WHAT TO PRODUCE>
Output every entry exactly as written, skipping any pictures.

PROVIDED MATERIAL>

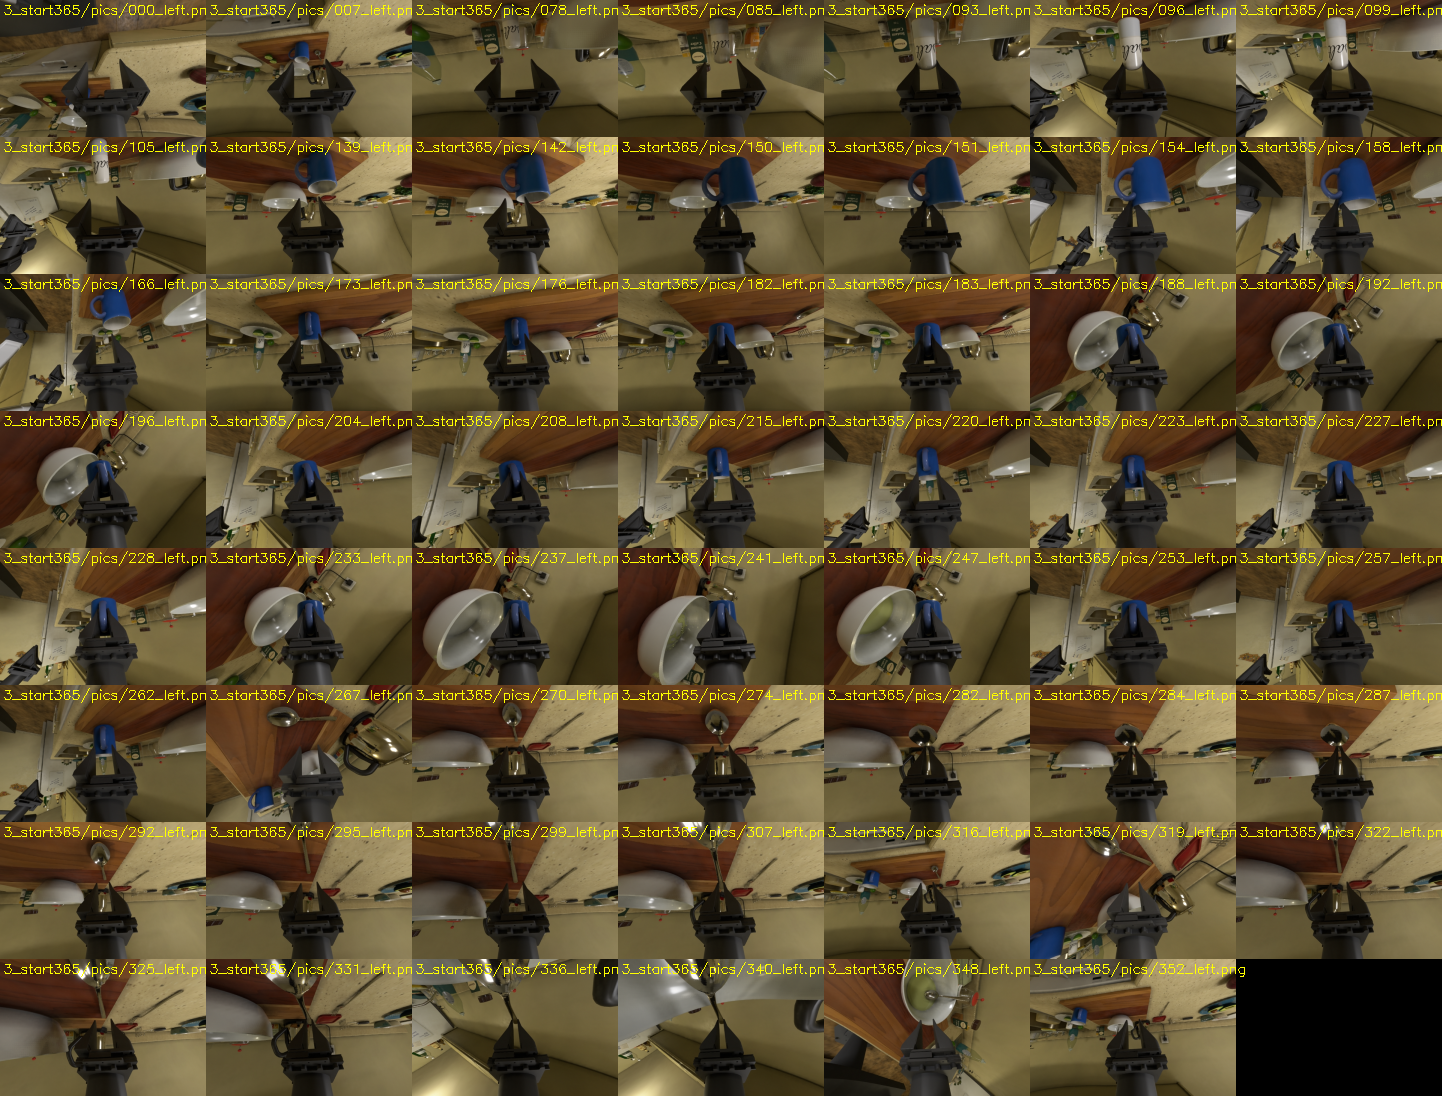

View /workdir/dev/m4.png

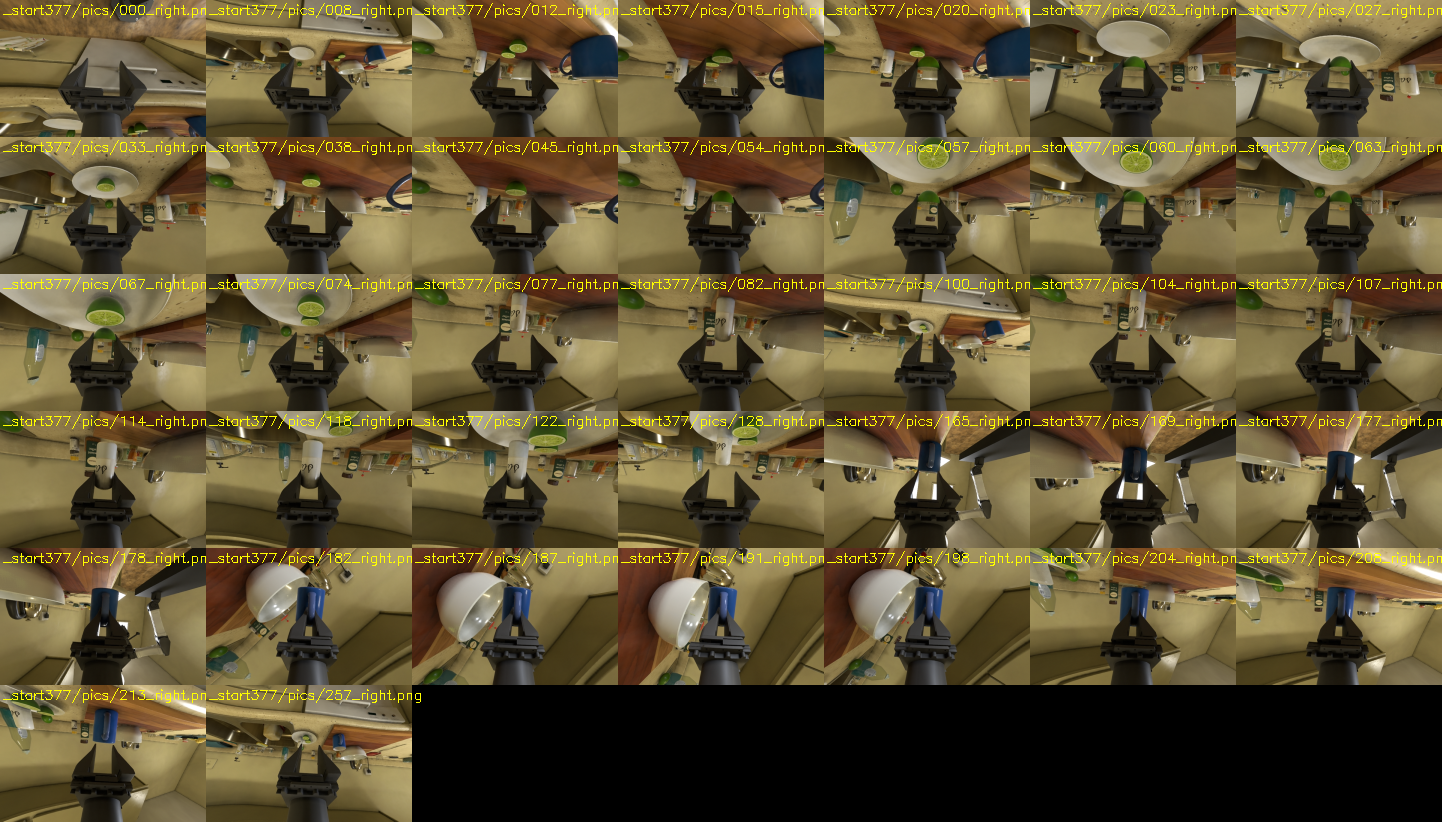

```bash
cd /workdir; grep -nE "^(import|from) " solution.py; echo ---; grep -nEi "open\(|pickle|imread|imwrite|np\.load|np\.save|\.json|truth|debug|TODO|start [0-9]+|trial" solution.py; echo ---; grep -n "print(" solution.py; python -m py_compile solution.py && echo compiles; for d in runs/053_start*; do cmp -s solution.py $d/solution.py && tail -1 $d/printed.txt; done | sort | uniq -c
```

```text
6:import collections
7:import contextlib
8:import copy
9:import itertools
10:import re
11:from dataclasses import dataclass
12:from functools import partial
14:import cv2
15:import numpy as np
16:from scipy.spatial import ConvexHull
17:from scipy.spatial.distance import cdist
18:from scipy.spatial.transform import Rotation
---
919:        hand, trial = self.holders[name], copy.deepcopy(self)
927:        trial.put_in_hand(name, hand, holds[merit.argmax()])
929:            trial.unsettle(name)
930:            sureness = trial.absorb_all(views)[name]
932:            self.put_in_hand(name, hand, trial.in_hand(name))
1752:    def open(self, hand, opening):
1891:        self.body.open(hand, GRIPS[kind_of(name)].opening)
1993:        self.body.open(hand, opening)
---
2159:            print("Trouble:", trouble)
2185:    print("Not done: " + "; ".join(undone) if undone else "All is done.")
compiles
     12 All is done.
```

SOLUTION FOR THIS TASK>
View /workdir/dev/m4.png


```bash
cd /workdir; grep -nE "^(import|from) " solution.py; echo ---; grep -nEi "open\(|pickle|imread|imwrite|np\.load|np\.save|\.json|truth|debug|TODO|start [0-9]+|trial" solution.py; echo ---; grep -n "print(" solution.py; python -m py_compile solution.py && echo compiles; for d in runs/053_start*; do cmp -s solution.py $d/solution.py && tail -1 $d/printed.txt; done | sort | uniq -c
```

```text
6:import collections
7:import contextlib
8:import copy
9:import itertools
10:import re
11:from dataclasses import dataclass
12:from functools import partial
14:import cv2
15:import numpy as np
16:from scipy.spatial import ConvexHull
17:from scipy.spatial.distance import cdist
18:from scipy.spatial.transform import Rotation
---
919:        hand, trial = self.holders[name], copy.deepcopy(self)
927:        trial.put_in_hand(name, hand, holds[merit.argmax()])
929:            trial.unsettle(name)
930:            sureness = trial.absorb_all(views)[name]
932:            self.put_in_hand(name, hand, trial.in_hand(name))
1752:    def open(self, hand, opening):
1891:        self.body.open(hand, GRIPS[kind_of(name)].opening)
1993:        self.body.open(hand, opening)
---
2159:            print("Trouble:", trouble)
2185:    print("Not done: " + "; ".join(undone) if undone else "All is done.")
compiles
     12 All is done.
```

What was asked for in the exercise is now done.